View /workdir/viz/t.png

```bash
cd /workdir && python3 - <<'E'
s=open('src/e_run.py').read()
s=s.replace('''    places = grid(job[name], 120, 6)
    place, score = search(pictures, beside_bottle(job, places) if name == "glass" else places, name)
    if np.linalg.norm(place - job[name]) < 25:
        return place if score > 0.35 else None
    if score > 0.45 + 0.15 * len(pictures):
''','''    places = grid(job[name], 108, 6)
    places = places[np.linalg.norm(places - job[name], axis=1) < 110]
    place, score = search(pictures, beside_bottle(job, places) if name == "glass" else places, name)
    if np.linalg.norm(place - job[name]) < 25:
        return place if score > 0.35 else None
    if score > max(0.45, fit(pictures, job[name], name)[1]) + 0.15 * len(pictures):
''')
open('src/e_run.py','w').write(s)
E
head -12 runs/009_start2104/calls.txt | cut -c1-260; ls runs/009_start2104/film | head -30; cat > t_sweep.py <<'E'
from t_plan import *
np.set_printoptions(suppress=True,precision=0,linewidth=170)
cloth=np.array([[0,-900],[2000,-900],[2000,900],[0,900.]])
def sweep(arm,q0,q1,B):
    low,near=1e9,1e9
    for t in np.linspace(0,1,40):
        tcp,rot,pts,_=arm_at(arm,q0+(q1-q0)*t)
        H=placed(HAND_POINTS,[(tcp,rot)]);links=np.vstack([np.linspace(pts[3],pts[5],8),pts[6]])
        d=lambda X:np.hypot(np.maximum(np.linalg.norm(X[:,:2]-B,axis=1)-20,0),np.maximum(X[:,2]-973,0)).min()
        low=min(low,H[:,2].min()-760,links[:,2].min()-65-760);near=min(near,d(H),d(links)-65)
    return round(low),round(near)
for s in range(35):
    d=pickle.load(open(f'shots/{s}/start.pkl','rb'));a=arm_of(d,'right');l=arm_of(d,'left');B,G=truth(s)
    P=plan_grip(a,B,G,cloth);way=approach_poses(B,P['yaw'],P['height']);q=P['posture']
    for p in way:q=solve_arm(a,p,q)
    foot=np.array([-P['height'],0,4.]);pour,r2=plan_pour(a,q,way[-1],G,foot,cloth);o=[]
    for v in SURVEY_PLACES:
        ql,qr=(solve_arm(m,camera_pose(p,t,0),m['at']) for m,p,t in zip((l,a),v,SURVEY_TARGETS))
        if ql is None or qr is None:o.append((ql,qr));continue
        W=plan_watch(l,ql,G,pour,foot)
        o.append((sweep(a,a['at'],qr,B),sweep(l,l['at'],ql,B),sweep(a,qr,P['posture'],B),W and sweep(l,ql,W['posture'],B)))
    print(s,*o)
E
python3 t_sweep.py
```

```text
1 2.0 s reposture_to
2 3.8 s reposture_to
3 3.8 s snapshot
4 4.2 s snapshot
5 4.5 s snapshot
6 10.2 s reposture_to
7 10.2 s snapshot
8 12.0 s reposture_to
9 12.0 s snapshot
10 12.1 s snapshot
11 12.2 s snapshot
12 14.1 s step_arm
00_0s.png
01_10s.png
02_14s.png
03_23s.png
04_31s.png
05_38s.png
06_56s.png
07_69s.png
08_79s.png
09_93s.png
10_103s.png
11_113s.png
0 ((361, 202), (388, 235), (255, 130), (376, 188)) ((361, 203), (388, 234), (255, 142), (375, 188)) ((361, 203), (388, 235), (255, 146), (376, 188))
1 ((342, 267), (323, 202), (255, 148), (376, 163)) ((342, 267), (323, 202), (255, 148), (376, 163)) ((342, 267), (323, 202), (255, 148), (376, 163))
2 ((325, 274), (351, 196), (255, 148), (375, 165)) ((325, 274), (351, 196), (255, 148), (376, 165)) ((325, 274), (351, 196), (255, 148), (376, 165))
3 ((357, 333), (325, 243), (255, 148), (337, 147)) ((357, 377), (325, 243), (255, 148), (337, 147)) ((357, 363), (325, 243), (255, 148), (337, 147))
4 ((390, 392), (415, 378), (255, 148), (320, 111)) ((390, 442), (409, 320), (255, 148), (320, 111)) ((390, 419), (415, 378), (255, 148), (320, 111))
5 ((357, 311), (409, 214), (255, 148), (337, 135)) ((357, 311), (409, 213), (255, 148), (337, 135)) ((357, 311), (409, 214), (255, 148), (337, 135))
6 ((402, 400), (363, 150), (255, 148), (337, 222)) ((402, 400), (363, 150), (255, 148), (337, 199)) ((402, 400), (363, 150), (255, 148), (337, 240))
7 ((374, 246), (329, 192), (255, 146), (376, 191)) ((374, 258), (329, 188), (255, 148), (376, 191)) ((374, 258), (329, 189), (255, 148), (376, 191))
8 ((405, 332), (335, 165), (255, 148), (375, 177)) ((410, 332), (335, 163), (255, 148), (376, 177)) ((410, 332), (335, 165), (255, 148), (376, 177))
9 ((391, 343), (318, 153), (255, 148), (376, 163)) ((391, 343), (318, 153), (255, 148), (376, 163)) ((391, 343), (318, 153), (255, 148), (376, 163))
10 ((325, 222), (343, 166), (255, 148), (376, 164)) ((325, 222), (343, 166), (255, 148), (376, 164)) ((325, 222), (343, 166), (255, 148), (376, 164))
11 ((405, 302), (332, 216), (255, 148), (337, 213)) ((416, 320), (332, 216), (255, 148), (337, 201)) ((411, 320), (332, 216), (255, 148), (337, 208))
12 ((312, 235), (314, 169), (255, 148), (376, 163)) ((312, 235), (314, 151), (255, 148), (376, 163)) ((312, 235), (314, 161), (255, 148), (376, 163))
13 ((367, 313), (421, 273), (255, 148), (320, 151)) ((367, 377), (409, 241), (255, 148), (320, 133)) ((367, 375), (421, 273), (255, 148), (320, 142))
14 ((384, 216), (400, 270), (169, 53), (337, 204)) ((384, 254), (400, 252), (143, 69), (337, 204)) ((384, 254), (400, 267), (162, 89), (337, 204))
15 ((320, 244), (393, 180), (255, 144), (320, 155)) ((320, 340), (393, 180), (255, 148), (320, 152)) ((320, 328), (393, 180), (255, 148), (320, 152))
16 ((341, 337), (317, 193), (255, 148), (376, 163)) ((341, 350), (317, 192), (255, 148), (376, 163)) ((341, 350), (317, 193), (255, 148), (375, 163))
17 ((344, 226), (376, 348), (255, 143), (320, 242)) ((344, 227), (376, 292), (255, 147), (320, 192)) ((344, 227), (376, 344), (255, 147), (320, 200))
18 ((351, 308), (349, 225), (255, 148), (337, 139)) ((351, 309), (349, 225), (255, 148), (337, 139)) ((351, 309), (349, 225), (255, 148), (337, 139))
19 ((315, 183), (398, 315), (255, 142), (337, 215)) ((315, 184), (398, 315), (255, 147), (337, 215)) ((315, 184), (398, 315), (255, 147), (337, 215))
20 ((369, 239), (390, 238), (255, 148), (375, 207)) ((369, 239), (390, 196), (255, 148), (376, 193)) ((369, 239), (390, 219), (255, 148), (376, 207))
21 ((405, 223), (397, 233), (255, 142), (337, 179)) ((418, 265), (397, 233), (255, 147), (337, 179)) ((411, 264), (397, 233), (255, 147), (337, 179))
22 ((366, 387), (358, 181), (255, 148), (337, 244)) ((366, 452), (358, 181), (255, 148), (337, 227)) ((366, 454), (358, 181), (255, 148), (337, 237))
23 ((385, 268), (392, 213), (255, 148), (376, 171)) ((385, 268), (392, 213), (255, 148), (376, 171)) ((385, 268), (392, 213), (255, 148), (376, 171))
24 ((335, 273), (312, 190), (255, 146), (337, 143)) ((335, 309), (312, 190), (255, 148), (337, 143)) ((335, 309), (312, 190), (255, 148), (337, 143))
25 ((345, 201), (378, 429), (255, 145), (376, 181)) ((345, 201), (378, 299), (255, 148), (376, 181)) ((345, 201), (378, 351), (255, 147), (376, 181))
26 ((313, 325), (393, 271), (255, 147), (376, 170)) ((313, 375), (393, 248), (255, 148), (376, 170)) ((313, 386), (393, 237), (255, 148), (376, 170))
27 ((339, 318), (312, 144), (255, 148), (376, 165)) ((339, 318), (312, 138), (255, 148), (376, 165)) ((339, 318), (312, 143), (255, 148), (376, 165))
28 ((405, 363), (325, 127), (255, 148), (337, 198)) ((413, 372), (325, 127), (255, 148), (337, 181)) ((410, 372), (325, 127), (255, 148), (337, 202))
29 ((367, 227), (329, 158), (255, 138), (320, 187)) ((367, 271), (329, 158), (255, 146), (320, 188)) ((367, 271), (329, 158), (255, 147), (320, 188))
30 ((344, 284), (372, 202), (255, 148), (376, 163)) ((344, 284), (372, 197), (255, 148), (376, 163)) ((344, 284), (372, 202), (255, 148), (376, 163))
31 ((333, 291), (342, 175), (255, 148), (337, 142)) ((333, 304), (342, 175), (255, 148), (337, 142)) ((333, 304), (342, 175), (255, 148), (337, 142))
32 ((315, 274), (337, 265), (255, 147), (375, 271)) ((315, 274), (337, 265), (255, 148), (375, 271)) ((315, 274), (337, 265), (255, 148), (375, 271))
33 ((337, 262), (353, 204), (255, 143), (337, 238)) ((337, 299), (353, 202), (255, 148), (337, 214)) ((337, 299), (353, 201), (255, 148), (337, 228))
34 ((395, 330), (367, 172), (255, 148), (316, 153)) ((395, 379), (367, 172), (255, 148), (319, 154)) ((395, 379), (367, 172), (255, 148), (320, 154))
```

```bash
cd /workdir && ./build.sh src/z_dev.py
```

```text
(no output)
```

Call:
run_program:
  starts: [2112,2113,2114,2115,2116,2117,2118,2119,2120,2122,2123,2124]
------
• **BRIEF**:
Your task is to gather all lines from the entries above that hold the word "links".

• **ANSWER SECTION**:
        H=placed(HAND_POINTS,[(tcp,rot)]);links=np.vstack([np.linspace(pts[3],pts[5],8),pts[6]])
        low=min(low,H[:,2].min()-760,links[:,2].min()-65-760);near=min(near,d(H),d(links)-65)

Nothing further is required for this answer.